De plus, 181 tentatives de meurtre ont été commises pendant cette guerre, faisant 20 autres victimes innocentes dont le journaliste Michel Auger, qui s'est fait tirer six balles dans le dos sur le stationnement du Journal de Montréal, le 13 septembre 2000.
«C'est Mom qui a passé la commande de faire tuer Michel (...) à cause de ce qu'il écrivait sur eux», a relaté au Journal le commandant à la retraite du SPVM André Bouchard, qui dirigeait l'équipe d'enquêteurs chargés d'élucider ce crime, dans un reportage paru en 2021.
Loi antigang et expulsion
C'est d'ailleurs à la suite du décès du jeune Desrochers que le gouvernement fédéral a fait adopter, en 1997, la première loi antigang au Canada. Cette loi en vertu de laquelle des Hells sont inculpés à chaque année a aussi été bonifiée par des dispositions additionnelles en 2002, en réponse à la tentative de meurtre sur Michel Auger.

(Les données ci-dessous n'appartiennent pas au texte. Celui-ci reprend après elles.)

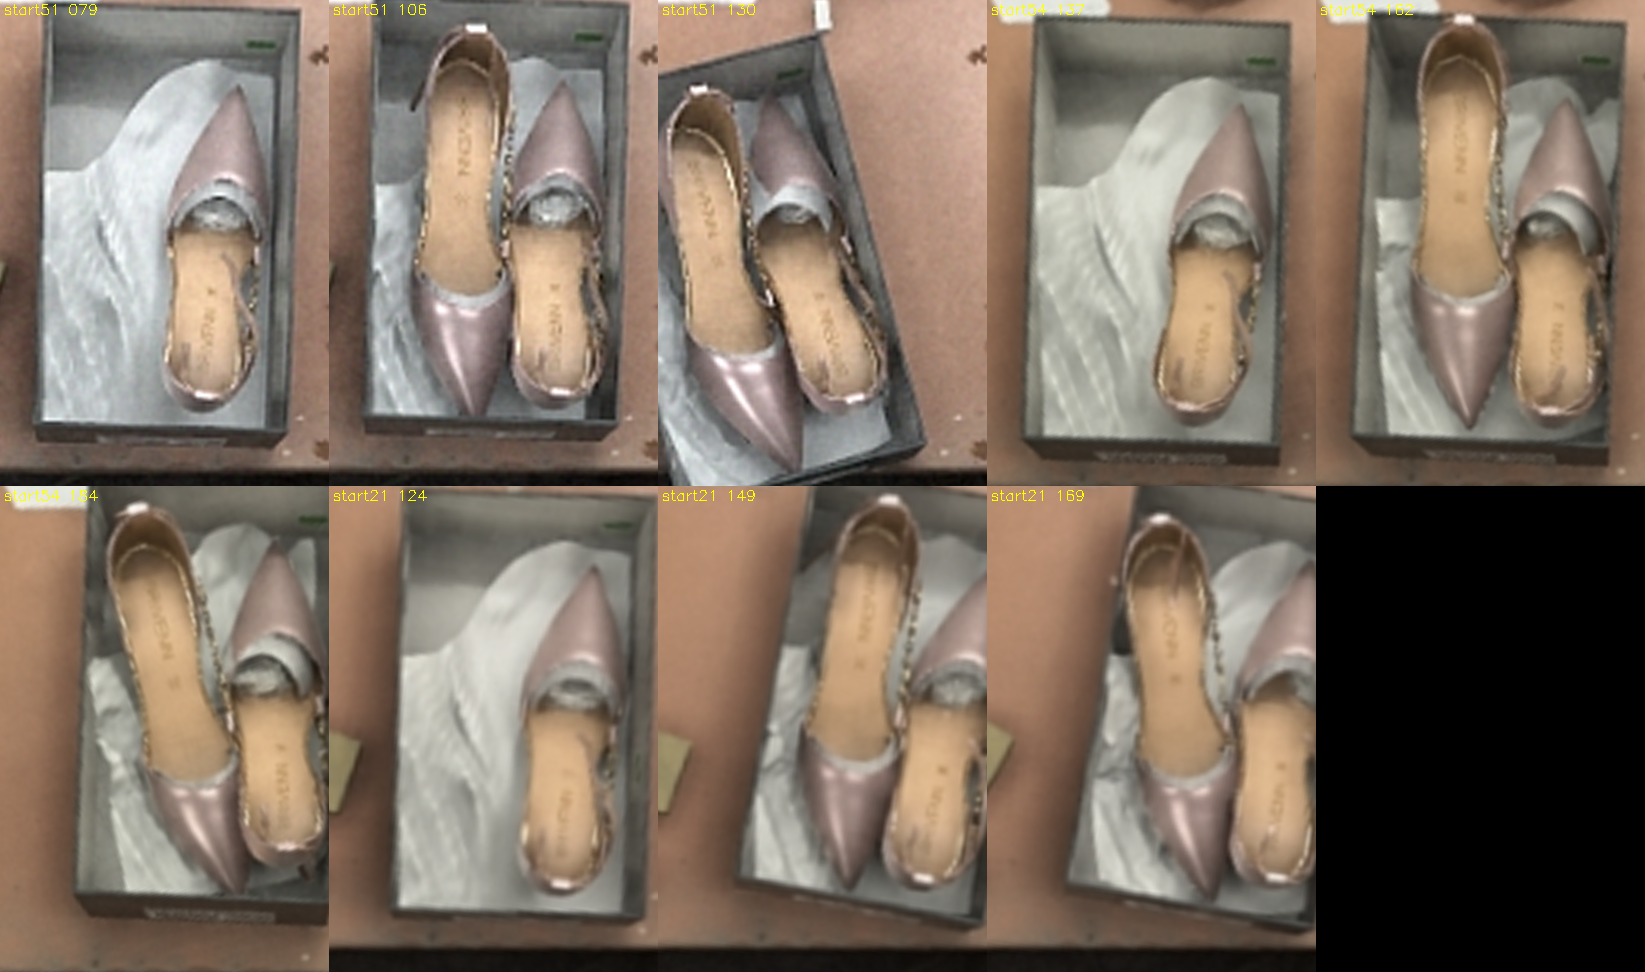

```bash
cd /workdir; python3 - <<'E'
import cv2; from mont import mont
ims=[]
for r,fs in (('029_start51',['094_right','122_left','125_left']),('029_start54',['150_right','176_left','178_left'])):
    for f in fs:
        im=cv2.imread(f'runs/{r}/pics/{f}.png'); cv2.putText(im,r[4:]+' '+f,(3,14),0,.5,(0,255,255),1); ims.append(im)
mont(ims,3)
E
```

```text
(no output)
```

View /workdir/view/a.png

Toutefois, c'est au printemps 2014 que Boucher a subi ce qu'il considérait comme l'affront ultime.
Le club de motards dont il faisait partie depuis 1987 et qu’il a dirigé pendant une décennie a décidé de l’expulser de ses rangs, à la suite d'un vote unanime pris en assemblée par l'ensemble des Hells Angels du Québec.
Leur ex-leader, dont les méthodes étaient parfois contestées au sein de la bande, faisait alors finalement partie «du passé», selon un membre des Hells cité dans des documents judiciaires obtenus par notre Bureau d’enquête.
Boucher ne l'a jamais digéré, allant même jusqu'à les traiter de «lâches» et de crier vengeance, lors d'une discussion avec sa fille que la police a épiée.